MADRY, Mo. -- Farmers and property owners in rural Barry County who say burglaries and cattle rustling are on the rise plan to set up a protection association aimed both at deterring thieves and warding off a modern legal peril: liability if they hurt a criminal...

MARCUS KABEL ~ The Associated Press

MADRY, Mo. -- Farmers and property owners in rural Barry County who say burglaries and cattle rustling are on the rise plan to set up a protection association aimed both at deterring thieves and warding off a modern legal peril: liability if they hurt a criminal.

The idea came to Dale Horner, owner of the Madry Store, after he starting sleeping in his business to keep burglars away and as stories mounted from his rancher customers about thieves taking cattle, farm equipment and anything else they could find.

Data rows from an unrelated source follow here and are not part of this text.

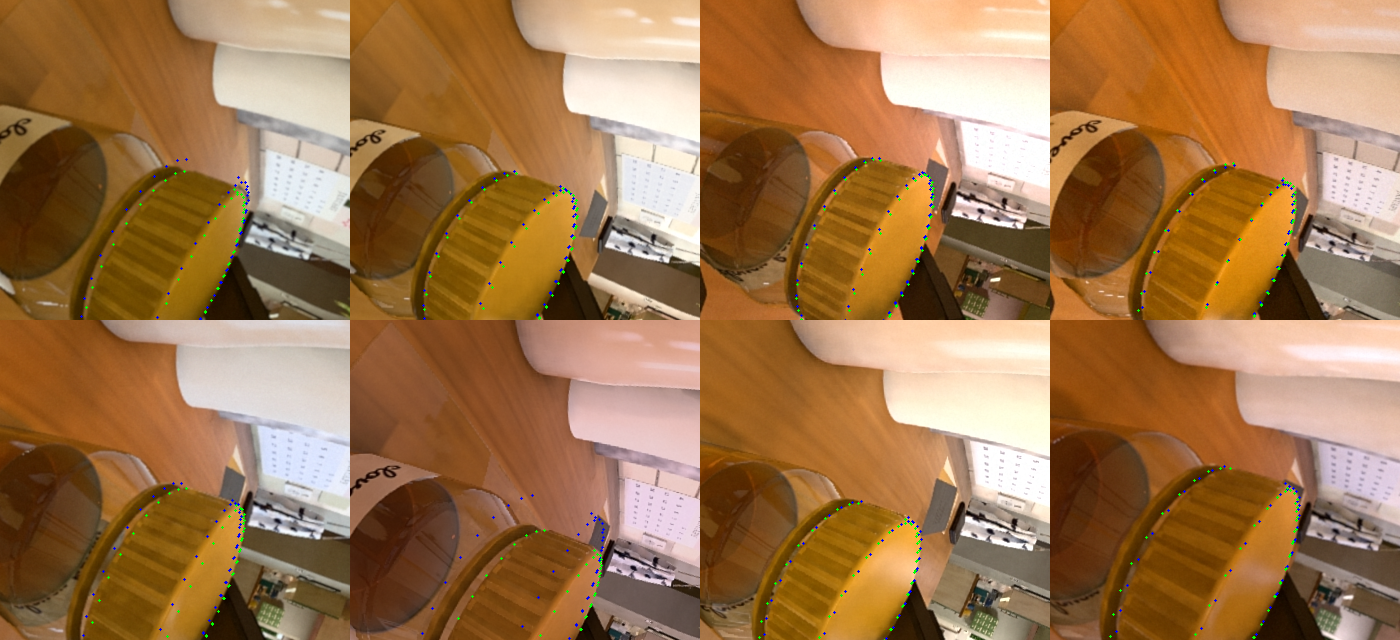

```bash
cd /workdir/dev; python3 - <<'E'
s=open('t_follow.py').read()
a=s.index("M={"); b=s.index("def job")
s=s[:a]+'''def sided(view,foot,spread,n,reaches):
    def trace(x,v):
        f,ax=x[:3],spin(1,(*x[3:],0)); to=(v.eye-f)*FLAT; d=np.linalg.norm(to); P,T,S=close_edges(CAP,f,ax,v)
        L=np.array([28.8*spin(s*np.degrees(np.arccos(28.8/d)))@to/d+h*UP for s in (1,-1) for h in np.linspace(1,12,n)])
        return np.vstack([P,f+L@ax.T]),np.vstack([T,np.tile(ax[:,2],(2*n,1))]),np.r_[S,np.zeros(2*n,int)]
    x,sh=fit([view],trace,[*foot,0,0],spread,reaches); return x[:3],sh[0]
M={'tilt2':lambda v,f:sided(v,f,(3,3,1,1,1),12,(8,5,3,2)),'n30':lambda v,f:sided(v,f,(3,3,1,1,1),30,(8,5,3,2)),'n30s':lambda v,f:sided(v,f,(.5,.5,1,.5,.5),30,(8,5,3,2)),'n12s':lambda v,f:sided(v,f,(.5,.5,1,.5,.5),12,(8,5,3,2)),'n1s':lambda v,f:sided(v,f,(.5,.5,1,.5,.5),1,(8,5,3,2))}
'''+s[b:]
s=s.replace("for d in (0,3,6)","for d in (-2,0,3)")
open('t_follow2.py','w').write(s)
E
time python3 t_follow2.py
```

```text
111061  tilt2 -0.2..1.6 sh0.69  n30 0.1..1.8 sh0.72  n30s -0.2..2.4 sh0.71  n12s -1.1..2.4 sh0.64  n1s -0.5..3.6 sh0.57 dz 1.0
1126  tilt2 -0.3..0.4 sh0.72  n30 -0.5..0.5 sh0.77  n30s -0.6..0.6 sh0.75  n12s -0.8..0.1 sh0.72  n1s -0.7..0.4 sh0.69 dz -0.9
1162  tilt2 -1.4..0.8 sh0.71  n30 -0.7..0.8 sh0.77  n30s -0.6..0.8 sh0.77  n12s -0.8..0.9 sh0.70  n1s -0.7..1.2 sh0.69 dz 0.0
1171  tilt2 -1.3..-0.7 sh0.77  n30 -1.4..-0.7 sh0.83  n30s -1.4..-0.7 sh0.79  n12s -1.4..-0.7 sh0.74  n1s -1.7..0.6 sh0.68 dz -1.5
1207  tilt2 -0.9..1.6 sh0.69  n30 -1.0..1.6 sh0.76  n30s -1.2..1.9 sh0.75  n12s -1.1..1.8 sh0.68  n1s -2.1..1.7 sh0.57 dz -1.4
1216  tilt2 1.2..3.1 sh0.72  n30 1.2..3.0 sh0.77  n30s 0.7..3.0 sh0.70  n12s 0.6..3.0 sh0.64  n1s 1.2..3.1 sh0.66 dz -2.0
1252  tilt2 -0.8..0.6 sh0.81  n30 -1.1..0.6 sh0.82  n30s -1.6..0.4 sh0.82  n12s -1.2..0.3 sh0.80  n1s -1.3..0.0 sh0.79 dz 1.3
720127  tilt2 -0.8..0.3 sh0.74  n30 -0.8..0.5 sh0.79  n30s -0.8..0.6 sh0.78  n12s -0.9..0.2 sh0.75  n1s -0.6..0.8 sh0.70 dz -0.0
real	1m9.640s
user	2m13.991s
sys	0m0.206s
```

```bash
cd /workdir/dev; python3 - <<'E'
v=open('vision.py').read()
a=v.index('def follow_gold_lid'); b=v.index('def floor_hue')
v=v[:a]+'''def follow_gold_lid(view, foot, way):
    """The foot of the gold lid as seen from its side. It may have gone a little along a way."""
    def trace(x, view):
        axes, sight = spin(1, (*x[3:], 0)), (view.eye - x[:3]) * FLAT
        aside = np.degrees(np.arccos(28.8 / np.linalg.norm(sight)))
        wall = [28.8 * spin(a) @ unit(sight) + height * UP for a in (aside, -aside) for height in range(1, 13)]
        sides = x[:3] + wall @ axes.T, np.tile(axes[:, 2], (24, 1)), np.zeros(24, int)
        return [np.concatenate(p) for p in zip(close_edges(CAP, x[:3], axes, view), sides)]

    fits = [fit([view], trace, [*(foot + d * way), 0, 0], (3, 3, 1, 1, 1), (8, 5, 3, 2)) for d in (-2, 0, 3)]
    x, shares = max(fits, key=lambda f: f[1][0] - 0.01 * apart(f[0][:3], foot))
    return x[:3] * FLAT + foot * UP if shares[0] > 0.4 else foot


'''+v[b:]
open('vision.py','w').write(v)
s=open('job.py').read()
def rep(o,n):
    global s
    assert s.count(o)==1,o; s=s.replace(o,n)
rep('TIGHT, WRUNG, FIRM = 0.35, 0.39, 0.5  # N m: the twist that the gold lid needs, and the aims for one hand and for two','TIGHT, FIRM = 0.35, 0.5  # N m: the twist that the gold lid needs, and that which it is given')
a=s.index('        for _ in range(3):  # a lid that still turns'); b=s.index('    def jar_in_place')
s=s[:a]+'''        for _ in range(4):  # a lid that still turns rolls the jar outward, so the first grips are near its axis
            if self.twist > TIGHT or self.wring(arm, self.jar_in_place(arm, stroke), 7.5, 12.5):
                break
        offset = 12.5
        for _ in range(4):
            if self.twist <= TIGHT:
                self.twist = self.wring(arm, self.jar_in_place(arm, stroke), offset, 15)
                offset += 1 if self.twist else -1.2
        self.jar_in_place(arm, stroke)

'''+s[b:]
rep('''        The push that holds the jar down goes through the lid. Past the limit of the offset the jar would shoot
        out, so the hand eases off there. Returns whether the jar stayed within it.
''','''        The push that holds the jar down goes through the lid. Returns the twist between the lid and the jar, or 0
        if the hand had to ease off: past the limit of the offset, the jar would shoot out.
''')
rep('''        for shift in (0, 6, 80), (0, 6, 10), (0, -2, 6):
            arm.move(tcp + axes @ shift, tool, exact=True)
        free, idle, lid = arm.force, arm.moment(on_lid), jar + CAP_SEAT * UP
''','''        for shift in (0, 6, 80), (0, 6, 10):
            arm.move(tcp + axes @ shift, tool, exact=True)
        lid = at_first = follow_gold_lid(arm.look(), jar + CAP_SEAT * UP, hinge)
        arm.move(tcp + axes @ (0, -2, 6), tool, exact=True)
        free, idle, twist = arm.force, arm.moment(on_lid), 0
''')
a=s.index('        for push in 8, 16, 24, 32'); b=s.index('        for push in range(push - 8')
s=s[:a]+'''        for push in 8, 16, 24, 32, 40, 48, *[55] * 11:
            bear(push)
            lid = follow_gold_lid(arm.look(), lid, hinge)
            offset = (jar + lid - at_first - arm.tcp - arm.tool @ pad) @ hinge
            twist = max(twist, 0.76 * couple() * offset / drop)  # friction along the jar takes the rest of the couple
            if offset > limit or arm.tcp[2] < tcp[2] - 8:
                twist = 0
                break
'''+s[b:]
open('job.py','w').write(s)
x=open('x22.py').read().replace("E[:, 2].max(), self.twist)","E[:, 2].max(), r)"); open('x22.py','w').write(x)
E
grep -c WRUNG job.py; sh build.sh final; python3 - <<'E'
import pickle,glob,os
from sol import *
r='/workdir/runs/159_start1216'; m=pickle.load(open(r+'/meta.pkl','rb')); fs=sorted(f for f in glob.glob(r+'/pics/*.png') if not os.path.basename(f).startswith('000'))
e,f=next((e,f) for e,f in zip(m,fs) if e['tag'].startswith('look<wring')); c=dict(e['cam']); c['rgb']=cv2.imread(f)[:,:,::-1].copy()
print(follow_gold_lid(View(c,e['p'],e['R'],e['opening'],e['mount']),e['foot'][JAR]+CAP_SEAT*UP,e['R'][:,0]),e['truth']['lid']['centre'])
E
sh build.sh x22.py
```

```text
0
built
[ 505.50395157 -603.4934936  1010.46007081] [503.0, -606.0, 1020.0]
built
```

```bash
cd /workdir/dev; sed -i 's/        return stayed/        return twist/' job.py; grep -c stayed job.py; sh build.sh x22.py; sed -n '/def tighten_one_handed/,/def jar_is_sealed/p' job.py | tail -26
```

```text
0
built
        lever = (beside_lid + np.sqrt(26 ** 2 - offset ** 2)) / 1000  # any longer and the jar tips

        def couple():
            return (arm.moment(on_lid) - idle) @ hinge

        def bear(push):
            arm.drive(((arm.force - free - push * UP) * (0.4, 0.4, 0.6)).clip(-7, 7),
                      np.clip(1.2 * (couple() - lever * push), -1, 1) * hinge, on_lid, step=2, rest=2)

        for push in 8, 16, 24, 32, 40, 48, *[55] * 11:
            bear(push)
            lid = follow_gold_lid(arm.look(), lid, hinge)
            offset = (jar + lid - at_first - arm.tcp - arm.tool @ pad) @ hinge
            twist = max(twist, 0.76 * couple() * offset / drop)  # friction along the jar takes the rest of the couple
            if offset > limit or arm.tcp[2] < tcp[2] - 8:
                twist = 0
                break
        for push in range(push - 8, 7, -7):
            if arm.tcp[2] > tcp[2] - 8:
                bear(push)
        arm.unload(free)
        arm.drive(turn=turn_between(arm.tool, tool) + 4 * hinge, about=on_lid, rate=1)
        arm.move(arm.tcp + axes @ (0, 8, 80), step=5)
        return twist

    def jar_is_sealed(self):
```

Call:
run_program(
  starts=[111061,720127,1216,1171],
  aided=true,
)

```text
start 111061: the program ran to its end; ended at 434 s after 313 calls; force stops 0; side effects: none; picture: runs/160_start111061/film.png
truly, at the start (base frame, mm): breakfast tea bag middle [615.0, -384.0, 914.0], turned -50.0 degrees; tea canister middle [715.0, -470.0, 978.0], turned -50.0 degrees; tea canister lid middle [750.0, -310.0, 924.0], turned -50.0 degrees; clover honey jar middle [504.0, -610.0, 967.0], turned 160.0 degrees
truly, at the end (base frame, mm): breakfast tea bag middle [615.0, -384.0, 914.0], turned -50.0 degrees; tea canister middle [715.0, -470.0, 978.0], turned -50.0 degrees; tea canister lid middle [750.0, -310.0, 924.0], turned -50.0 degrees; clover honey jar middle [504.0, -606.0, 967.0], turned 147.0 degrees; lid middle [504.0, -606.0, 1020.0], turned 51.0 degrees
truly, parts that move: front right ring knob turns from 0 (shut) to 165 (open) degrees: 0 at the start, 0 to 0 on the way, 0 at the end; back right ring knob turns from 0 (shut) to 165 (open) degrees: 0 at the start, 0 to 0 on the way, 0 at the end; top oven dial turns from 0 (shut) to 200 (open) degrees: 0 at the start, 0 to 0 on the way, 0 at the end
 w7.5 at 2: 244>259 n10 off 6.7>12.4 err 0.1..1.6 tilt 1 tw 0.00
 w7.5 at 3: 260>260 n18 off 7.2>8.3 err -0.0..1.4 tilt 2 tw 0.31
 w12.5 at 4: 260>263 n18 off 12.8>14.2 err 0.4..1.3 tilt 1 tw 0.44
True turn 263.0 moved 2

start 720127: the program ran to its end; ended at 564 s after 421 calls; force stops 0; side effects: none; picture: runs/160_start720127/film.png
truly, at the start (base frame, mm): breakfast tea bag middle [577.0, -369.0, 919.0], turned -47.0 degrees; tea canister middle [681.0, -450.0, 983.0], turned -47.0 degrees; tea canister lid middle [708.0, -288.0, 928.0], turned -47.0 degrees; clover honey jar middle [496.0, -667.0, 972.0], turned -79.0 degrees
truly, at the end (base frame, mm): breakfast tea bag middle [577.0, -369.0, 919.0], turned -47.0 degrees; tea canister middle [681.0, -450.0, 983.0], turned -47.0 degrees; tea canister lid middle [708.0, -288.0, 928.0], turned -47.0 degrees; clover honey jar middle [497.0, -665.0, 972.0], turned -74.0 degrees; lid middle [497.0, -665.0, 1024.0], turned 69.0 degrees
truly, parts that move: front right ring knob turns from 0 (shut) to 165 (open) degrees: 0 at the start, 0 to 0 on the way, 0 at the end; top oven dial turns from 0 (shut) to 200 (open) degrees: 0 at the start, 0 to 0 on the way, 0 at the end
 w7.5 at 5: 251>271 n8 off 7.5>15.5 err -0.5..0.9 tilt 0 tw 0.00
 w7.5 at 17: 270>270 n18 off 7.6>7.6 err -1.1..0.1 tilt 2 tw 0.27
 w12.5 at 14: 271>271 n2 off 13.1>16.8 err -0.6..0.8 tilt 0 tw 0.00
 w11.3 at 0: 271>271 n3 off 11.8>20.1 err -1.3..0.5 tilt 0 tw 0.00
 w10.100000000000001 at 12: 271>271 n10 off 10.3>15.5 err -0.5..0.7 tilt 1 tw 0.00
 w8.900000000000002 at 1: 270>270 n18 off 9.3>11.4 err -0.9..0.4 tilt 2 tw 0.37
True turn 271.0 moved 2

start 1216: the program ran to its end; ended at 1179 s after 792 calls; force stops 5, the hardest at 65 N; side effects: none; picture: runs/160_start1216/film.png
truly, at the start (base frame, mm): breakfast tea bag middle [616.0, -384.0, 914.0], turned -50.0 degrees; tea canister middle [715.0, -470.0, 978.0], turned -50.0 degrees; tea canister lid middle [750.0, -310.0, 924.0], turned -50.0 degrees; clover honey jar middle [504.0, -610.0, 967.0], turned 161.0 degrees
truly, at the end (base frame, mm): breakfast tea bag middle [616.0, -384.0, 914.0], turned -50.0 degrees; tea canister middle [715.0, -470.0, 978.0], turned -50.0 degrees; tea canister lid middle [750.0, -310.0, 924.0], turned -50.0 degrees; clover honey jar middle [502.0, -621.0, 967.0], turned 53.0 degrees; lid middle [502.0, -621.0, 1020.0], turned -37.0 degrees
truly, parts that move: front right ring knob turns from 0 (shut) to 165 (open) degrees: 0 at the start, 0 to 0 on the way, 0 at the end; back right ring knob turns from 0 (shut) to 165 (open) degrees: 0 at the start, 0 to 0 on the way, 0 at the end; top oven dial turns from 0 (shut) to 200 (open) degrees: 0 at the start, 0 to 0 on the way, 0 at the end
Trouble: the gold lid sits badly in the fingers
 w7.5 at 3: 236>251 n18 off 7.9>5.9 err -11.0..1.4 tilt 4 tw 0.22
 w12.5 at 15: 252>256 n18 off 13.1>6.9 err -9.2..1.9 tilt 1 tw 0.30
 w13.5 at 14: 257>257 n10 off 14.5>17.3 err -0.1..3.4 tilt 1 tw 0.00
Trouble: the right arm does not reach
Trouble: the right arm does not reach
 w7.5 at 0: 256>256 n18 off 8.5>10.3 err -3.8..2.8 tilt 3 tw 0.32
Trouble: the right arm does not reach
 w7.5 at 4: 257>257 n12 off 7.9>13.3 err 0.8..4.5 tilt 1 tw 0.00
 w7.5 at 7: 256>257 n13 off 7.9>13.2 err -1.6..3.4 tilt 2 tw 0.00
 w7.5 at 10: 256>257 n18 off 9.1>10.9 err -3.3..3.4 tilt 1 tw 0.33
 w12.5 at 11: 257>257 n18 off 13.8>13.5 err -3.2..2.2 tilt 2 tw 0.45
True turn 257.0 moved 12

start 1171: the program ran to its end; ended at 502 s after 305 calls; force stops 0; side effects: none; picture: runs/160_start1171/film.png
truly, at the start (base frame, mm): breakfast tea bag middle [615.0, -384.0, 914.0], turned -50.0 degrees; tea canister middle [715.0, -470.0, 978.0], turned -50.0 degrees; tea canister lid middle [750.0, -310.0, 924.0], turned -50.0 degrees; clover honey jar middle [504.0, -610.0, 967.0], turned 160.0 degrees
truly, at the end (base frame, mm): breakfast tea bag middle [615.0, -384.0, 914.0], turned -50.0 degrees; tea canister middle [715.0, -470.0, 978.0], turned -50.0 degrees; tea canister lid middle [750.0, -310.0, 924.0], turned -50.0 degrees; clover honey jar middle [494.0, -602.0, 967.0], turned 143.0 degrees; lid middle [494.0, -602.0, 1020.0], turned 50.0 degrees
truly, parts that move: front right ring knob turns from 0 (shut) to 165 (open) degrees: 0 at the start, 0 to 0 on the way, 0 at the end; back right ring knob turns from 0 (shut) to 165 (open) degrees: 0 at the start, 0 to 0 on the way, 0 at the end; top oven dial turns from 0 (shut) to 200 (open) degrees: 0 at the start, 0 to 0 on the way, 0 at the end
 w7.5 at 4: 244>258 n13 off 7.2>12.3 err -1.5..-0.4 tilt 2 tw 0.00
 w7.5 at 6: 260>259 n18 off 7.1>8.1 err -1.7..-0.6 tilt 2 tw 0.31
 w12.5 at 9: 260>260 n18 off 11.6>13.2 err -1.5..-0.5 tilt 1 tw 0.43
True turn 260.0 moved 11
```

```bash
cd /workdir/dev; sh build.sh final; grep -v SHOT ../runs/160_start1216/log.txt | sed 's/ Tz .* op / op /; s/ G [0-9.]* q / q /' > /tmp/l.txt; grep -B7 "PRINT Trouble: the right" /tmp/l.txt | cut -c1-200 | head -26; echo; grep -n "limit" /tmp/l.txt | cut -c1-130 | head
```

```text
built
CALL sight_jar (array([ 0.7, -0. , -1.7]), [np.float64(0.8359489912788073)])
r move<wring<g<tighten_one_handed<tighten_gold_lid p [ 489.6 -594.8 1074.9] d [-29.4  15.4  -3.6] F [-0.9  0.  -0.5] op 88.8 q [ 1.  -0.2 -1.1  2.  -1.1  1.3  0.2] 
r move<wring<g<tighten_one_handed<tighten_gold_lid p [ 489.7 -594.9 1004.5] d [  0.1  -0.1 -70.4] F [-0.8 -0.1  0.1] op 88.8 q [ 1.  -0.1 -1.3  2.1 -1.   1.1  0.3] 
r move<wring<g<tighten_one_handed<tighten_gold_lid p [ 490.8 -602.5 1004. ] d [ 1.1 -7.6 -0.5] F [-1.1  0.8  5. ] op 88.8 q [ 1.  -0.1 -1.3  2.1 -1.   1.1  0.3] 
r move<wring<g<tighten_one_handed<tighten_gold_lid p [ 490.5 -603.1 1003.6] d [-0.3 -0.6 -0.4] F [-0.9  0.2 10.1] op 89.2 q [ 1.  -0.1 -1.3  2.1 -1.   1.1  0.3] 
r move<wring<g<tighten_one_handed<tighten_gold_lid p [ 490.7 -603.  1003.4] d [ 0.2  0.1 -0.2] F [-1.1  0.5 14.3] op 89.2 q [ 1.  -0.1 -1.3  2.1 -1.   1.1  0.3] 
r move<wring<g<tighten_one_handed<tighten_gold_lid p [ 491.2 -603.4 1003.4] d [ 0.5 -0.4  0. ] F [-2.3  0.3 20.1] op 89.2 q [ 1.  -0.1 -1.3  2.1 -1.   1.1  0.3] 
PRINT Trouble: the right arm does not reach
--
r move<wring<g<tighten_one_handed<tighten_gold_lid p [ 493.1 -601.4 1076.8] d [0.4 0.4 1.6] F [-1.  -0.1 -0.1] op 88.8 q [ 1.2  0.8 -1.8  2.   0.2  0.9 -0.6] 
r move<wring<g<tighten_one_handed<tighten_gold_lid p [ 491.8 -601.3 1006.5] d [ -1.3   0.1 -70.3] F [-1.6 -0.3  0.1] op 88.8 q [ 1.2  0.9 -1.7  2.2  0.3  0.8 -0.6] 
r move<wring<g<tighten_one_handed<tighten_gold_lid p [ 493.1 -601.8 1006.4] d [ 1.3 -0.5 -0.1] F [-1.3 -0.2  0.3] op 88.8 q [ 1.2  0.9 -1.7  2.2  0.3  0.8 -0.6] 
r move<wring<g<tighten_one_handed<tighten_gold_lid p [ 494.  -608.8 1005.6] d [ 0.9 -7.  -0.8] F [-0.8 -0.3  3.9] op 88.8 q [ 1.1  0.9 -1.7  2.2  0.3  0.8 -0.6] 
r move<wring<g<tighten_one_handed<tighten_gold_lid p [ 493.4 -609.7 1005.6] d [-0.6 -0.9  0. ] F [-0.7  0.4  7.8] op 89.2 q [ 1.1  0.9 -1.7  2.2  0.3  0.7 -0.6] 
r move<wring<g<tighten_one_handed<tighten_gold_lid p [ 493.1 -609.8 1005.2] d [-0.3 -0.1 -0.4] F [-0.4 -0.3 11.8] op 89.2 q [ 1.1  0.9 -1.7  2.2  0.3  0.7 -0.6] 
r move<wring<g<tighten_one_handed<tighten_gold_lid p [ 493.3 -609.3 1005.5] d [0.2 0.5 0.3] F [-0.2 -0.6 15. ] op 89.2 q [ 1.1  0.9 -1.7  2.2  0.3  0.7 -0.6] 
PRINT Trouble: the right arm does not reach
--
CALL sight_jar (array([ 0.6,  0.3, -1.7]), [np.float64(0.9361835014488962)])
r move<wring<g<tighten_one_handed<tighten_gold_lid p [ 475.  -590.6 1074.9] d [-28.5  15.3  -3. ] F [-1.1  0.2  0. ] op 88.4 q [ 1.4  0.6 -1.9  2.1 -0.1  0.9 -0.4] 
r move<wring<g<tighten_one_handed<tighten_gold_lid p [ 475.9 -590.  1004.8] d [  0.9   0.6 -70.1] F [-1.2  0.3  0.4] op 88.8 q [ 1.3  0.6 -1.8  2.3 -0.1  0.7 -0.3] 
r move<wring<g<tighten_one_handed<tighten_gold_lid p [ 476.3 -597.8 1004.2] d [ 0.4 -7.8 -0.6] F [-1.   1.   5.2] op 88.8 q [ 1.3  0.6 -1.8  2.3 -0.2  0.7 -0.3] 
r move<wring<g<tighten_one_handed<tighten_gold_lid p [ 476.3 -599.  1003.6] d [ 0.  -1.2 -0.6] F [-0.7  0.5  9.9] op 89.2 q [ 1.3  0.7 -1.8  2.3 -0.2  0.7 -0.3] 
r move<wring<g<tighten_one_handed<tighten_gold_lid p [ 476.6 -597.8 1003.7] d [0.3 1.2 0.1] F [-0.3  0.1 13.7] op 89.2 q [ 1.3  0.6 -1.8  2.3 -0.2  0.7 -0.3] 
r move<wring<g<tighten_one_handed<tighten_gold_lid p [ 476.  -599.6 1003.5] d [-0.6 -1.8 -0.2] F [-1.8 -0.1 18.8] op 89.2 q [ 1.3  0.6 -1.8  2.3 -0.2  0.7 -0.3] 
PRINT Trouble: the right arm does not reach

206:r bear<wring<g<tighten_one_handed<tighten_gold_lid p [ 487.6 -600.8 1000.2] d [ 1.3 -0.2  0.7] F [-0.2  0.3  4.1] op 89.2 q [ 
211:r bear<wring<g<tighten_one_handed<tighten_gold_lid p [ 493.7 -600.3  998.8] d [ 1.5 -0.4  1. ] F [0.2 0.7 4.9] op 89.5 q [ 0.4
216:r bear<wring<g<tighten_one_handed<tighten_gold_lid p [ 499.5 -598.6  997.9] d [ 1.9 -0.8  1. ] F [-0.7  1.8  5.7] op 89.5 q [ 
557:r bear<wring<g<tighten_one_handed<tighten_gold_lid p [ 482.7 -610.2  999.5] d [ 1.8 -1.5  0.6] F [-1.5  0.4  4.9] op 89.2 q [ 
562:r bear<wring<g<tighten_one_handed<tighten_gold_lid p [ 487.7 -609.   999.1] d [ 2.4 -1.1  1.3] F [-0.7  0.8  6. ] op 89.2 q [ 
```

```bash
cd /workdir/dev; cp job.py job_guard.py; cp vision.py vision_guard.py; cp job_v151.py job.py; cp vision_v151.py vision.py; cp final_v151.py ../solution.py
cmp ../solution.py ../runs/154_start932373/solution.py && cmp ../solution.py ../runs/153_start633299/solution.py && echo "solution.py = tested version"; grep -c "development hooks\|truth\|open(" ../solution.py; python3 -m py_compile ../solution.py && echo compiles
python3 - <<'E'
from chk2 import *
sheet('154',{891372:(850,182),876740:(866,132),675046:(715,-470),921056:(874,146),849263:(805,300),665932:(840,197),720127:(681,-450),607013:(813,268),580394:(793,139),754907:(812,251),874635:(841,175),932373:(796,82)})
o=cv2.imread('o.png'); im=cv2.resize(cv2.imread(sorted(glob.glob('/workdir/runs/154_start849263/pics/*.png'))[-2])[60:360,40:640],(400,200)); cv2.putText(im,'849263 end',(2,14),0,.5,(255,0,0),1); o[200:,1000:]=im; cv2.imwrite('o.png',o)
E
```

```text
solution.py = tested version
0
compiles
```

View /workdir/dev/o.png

Horner's store is a fixture in the rural community of Madry, about 37 miles southwest of Springfield.

"All the farmers come in here. They tell you and you hear about a calf missing there, a couple head missing from a herd here," Horner said.

At the same time, drug-motivated burglaries are also on the rise, Horn said. Thieves broke into his storage shed seven weeks ago. Horn said he has slept in his store every night since and three times so far has chased off burglars in the middle of the night.

"Sooner or later somebody is going to catch somebody in their house or store or whatever and there's going to be an altercation," he said.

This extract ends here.